白彩也不客氣,直接跟鄭之浩說:“你把它給我換成二百兩的銀子吧。”
鄭之浩張了張嘴,許是訝然白彩怎麼這麼不客氣。
不過,也沒有再說什麼,直接給白彩拿了一包銀子。
白彩開心的看著包袱,笑的合不攏嘴。裡面都是銀子啊。
陳墨軒在一旁看著直翻白眼,這追求啊。
陳墨軒搶先一步去拉馬車,鄭之浩跟白彩在後面走著。
鄭之浩跟白彩打聽了一下白彩家的松花蛋。
白彩抱著包袱,道:“嗯,你要是想要的話,我可以賣給你,如果多的話,我可以給你做。畢竟,我沒有那麼多鮮鴨蛋。”
“為何不將方子直接賣給我呢?”鄭之浩笑問。
白彩捏著小下巴想了一會兒,恍然道:“我回去跟我大哥商量一下。不過,有不少商販來買我家的方子。”
鄭之浩道:“好東西嘛,自然要的人就多了。”
白彩坐在馬車上跟鄭之浩揮手道別,眼睛不著痕跡的掃過鶴仙酒樓三樓的一個房間。
他們又去了趟糧店,買了兩石大米兩石面。又買了三石粟米。粟米比大米要便宜的多。一石是一百二十斤。他們車上現在有八百多斤的東西。

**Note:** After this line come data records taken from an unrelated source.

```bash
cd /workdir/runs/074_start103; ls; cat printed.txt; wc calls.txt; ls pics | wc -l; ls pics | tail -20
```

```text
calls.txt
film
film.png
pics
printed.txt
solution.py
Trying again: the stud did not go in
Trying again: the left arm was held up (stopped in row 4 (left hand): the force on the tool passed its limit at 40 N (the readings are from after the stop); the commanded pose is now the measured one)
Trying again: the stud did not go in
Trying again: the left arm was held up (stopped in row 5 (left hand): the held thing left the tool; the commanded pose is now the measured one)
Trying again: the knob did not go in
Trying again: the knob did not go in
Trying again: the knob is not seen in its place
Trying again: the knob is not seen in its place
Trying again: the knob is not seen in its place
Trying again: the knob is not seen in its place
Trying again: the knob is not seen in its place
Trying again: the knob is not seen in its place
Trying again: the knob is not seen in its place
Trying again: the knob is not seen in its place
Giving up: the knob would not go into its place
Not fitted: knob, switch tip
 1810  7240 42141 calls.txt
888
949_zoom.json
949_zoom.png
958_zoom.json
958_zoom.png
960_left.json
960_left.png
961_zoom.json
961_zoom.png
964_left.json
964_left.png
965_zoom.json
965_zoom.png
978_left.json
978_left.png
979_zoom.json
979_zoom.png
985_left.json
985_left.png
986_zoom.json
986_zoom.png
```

看著糧店活計面帶喜色的將米麵搬上馬車,陳墨軒望向白彩,“你這是鬧饑荒嗎?”
白彩笑而不言,戰爭要開始了,她怎麼著也得早作準備啊。
白彩直接帶著陳墨軒來到了山腰上的家。新起的幾間房子,正中間堂屋是青磚瓦房,其餘兩邊的屋子皆是鋪蓋著厚厚茅草的茅屋,雖是茅屋,卻也暖和結實的很,屋簷下掛著一串串的柿餅,過了霜的柿餅上的鋪著一層層厚厚的糖霜
陳墨軒拍拍身上的土,擦擦額頭上的汗,好傢伙,就算是他自詡力能扛鼎,這拉著幾百斤的馬車上山也累的夠嗆。
更讓人心累了的是,小白菜不幫忙不說,還在一旁指手畫腳。
白彩在外一向自稱是“白阿四”,而陳墨軒卻是不走尋常路,要不喊白彩“丫頭”要不就是“小白菜”。而自從見過“小白菜”把白彩惹的跳腳以後,陳墨軒就更加的鐘情於“小白菜”了。
“我說小白菜,你幹嘛不去小飯館啊。你家裡人可都在山下呢。”陳墨軒一面幫白彩扛著大袋米一面跟白彩道。
白彩要扛一代子米,陳墨軒趕忙給趕到一邊去了,一袋子五六十斤,一個弱不禁風的丫頭能扛動?
出人意料,白彩扛著一袋子米腳下還能生風。
陳墨軒挑挑眉梢,這大胤的女人也不都是弱的只會賞花吟詩啊。